Essas e outras premissas foram detalhadas na dissertação De cabeça de porco à bebida de negro: um estudo sobre a produção e o consumo da aguardente nas Minas Gerais no século XVIII, defendida por Valquíria Ferreira da Silva no Programa de Pós-graduação em História, da Faculdade de Filosofia e Ciências Humanas (Fafich) da UFMG.

“O trabalho partiu da ideia de que a experiência concreta da sociedade colonial mineira só poderia ser apreendida se fosse considerada em suas múltiplas dimensões.
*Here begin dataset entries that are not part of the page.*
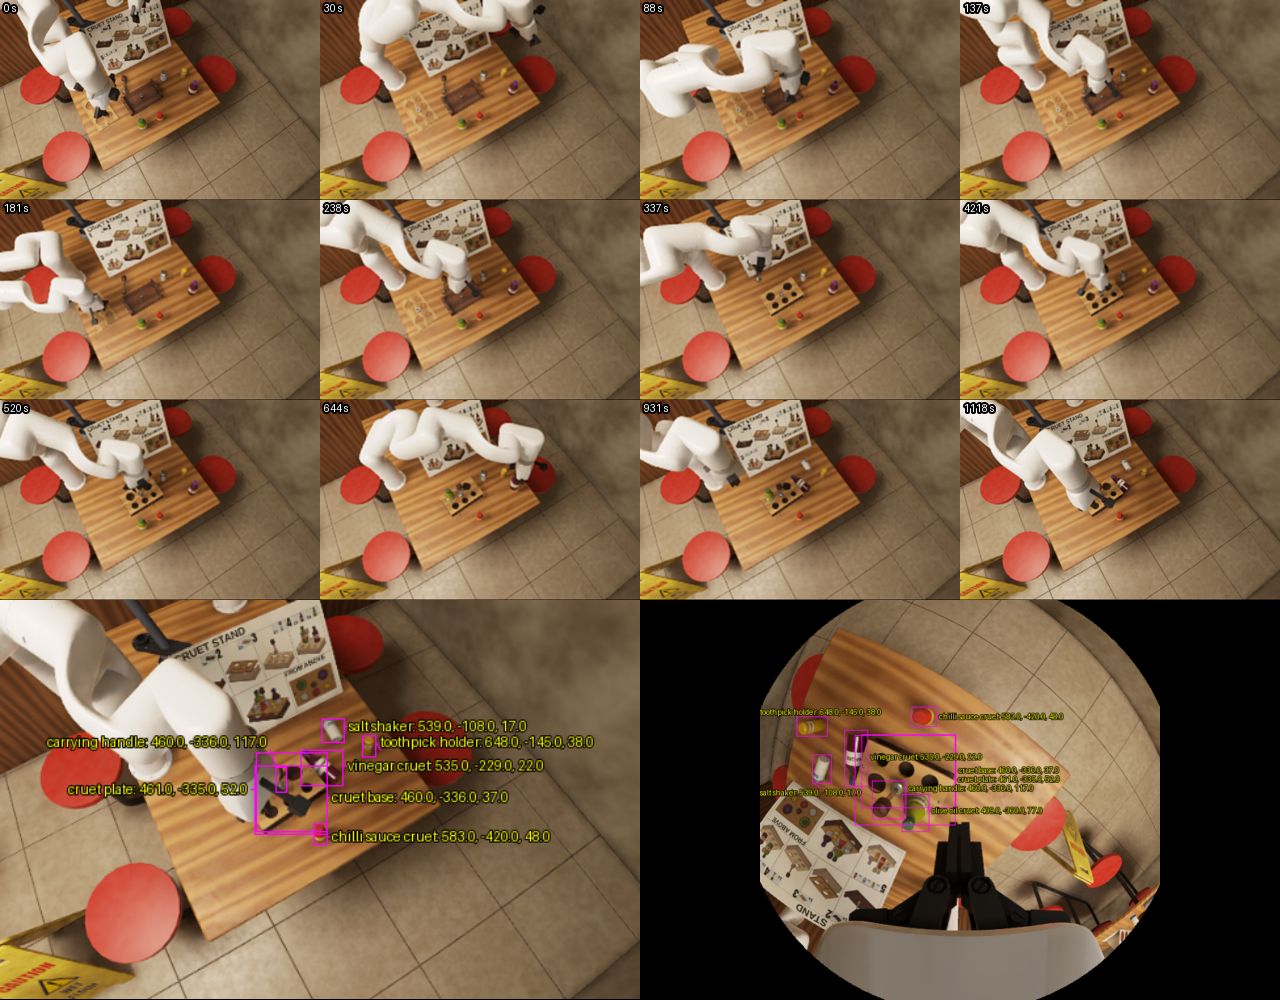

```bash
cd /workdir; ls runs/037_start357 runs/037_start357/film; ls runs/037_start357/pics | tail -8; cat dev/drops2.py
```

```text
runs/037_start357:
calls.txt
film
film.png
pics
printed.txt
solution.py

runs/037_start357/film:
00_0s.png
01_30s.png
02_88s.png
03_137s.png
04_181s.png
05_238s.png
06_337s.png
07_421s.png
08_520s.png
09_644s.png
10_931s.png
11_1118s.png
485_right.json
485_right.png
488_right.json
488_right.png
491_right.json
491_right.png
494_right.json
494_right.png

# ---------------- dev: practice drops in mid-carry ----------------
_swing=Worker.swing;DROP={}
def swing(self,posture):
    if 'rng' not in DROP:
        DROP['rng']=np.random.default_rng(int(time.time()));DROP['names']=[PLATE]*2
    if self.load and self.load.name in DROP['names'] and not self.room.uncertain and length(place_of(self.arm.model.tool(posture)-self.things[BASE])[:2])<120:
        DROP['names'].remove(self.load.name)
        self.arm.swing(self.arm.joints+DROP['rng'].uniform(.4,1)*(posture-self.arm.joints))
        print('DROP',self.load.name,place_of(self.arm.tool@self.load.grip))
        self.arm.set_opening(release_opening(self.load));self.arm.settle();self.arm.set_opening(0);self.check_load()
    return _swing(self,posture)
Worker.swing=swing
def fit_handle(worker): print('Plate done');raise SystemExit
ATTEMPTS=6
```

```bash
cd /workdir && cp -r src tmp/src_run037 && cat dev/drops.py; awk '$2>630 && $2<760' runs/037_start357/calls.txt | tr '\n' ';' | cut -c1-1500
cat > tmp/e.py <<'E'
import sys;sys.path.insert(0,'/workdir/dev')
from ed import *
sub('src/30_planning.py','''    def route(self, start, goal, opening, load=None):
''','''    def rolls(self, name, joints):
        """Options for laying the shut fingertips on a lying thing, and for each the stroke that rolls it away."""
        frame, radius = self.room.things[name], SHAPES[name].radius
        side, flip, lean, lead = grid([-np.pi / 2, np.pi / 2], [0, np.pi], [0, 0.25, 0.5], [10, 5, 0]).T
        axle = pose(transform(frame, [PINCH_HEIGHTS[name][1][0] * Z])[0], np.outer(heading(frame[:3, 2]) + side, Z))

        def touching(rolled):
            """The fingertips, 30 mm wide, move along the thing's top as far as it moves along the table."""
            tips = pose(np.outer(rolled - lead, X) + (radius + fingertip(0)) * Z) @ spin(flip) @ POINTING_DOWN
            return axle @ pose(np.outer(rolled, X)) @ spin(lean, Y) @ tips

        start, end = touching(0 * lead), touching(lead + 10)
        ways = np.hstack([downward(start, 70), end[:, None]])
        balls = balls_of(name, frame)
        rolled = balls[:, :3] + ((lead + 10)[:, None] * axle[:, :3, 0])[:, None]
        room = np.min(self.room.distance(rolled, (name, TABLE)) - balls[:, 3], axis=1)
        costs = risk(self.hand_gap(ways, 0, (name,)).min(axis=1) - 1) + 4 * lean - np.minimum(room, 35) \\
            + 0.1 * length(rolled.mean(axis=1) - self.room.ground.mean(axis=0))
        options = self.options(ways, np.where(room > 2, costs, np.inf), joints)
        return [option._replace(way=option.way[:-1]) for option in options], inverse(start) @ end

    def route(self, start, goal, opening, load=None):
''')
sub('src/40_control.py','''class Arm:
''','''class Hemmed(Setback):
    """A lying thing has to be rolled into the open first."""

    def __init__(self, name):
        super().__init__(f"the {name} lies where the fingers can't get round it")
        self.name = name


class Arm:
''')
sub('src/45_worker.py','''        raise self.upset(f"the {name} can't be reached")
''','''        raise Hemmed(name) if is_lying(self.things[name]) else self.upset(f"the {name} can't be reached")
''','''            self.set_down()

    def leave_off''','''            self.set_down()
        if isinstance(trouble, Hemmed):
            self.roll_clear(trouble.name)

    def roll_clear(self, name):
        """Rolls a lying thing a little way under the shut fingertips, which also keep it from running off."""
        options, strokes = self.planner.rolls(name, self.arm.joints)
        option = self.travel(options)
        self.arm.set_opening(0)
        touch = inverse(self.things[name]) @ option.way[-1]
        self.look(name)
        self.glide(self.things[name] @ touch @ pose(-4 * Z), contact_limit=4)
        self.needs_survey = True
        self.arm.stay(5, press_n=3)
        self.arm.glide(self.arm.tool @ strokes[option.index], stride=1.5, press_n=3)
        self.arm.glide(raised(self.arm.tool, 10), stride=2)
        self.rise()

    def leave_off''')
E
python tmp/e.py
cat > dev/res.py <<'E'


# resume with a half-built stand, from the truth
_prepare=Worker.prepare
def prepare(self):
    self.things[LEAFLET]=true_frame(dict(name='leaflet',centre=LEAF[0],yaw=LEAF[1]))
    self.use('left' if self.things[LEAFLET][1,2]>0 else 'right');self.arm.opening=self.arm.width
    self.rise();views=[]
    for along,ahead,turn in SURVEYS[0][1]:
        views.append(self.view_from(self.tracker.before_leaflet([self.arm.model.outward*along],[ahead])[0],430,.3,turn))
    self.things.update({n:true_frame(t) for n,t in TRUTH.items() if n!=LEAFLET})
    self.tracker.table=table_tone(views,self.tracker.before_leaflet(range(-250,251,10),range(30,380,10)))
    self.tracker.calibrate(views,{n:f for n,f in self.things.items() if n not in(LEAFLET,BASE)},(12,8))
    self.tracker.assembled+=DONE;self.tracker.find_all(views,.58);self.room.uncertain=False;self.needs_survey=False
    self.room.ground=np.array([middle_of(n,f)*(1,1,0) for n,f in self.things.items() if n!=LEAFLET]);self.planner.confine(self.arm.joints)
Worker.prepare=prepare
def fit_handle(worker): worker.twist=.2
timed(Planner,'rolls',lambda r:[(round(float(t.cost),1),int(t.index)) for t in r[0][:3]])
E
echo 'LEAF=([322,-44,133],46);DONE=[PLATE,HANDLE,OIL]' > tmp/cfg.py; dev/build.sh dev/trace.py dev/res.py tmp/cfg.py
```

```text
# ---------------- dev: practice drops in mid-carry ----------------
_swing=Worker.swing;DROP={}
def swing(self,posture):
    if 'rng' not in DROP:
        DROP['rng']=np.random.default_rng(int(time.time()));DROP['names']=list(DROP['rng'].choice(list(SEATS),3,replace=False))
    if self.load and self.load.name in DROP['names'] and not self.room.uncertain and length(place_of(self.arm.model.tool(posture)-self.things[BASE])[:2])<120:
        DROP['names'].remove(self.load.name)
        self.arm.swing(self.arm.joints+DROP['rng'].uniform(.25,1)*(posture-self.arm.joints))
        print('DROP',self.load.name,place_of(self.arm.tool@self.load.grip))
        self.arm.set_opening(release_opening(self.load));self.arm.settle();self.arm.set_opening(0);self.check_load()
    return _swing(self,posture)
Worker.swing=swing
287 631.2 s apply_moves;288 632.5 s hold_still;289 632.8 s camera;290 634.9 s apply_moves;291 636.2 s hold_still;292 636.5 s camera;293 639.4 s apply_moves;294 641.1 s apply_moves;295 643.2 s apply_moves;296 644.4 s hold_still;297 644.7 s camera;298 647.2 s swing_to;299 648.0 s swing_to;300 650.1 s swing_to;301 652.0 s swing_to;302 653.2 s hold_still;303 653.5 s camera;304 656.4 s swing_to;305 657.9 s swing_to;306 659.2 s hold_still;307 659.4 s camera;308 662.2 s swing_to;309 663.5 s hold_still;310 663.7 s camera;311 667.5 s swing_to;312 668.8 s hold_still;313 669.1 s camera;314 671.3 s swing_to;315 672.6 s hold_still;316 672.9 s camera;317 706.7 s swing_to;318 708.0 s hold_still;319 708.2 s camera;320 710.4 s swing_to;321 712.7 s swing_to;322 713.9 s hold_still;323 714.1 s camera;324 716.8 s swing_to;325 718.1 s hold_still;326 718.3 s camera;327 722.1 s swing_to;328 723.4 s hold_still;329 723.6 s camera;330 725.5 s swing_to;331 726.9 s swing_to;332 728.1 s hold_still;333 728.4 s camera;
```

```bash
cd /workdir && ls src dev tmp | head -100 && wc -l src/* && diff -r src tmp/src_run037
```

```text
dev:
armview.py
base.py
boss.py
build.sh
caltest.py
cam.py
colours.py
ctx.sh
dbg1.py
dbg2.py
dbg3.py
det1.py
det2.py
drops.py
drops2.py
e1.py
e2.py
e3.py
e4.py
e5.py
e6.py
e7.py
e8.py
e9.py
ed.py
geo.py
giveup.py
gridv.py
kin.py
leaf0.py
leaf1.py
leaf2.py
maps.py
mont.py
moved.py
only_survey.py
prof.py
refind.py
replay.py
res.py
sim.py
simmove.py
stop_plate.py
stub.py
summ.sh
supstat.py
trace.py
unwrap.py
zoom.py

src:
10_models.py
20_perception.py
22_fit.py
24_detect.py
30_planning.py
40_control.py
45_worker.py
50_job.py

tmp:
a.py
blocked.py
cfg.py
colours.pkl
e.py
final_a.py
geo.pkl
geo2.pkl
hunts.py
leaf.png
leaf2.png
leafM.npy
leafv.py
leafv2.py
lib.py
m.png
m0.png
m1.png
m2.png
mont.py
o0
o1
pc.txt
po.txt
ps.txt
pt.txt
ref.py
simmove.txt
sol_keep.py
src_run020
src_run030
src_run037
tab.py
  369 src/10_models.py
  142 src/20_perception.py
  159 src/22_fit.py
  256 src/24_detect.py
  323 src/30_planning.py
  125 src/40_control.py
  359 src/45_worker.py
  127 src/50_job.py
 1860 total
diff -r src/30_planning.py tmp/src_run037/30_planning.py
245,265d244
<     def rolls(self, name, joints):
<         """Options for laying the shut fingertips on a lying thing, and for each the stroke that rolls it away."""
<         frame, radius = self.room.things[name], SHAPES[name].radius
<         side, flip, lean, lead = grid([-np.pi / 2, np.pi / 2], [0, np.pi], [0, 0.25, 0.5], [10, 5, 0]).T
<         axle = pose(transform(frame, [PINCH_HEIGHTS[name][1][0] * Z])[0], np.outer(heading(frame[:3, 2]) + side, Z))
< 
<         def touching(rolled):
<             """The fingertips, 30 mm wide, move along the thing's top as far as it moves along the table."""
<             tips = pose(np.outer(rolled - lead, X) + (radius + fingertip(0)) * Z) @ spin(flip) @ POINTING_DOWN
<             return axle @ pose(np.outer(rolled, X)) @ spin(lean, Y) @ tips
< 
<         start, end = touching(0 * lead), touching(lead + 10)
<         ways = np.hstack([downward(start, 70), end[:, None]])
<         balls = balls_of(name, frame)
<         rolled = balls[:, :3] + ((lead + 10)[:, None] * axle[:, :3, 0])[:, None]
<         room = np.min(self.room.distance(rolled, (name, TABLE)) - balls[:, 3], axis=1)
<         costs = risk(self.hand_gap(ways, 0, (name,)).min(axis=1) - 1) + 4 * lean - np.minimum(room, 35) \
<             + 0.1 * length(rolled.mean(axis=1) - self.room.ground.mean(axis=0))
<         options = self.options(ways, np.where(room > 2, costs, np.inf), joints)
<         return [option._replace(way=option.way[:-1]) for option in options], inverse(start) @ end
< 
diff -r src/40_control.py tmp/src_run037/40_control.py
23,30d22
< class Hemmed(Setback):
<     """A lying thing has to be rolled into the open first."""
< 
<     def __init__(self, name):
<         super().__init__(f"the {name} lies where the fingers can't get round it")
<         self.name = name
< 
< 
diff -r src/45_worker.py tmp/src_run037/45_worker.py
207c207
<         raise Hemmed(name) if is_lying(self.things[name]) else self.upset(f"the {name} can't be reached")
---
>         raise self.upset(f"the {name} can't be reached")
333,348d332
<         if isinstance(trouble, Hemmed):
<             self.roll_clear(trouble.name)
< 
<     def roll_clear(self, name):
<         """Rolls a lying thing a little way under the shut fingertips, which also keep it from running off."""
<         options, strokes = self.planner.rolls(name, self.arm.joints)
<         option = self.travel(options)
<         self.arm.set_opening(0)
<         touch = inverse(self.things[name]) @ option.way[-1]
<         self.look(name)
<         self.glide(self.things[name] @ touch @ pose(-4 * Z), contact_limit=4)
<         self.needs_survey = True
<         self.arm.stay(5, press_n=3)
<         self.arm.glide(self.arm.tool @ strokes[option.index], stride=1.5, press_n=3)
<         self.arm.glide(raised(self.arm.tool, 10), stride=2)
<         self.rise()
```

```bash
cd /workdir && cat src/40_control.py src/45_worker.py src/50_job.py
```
Para isso, procurei perceber como os interesses e as ações dos agentes sociais se combinavam, colidiam e se interpenetravam quanto à produção, circulação e ao consumo das aguardentes nas Minas setecentistas”, explica a autora. “Considerando aspectos da política e da administração setecentista do Império, procurei esmiuçar, na região mineradora, a história oculta da cachaça.”

Estancos e meias patacas

Valquíria abre o trabalho com uma reflexão sobre as ações da Coroa portuguesa. “Com base nas leis, analisei o cotidiano repleto de conflitos e desregramentos”, revela a pesquisadora, observando que as prerrogativas administrativas se moldavam conforme as necessidades da metrópole. “Com uma das mãos, a Coroa autorizou a construção de engenhos e a suspensão de estancos e meias patacas, impostos relativos à entrada e circulação do produto na colônia. Com a outra, instituiu vários outros ­impostos”, exemplifica.

No segundo capítulo, a pesquisadora relata onde os produtores se encontravam, como e para quem produziam. Inventários post mortem, testamentos, declarações da produção e manuais de feitura foram as bases documentais. “Apurei peculiaridades como a pulverização da fabricação, representada pela imensa quantidade de pequenos e médios produtores. Havia poucos grandes produtores”, comenta Valquíria. 

Também veio à tona a coexistência de qualidades diferentes de aguardentes produzidas na capitania: aguardente de cabeça, aguardente da fraca, aguardente proveniente da garapa e aguardente do melado. Por elas, eram cobrados valores diferenciados, estimulando um mercado consumidor diverso.

Escravo vendedor de caldo de cana, na obra de Joaquim  Lopes de Barros (1840)
Escravo vendedor de caldo de cana, na obra de Joaquim Lopes de Barros (1840) Joaquim Lopes de Barros

Ambulantes e lojas

Valquíria Ferreira explorou ainda o cenário da lida com a cachaça por autoridades, comerciantes e consumidores. A leitura de 19 autos de achadas (inquéritos decorrentes da fiscalização dos morros) mostrou que personagens como o preto vendedor de caldo de cana, que levava um barril sobre a cabeça e segurava os copos de medida, também estiveram presentes na região mineradora – embora essa figura fosse mais ligada ao cotidiano de venda do produto no Rio de Janeiro. 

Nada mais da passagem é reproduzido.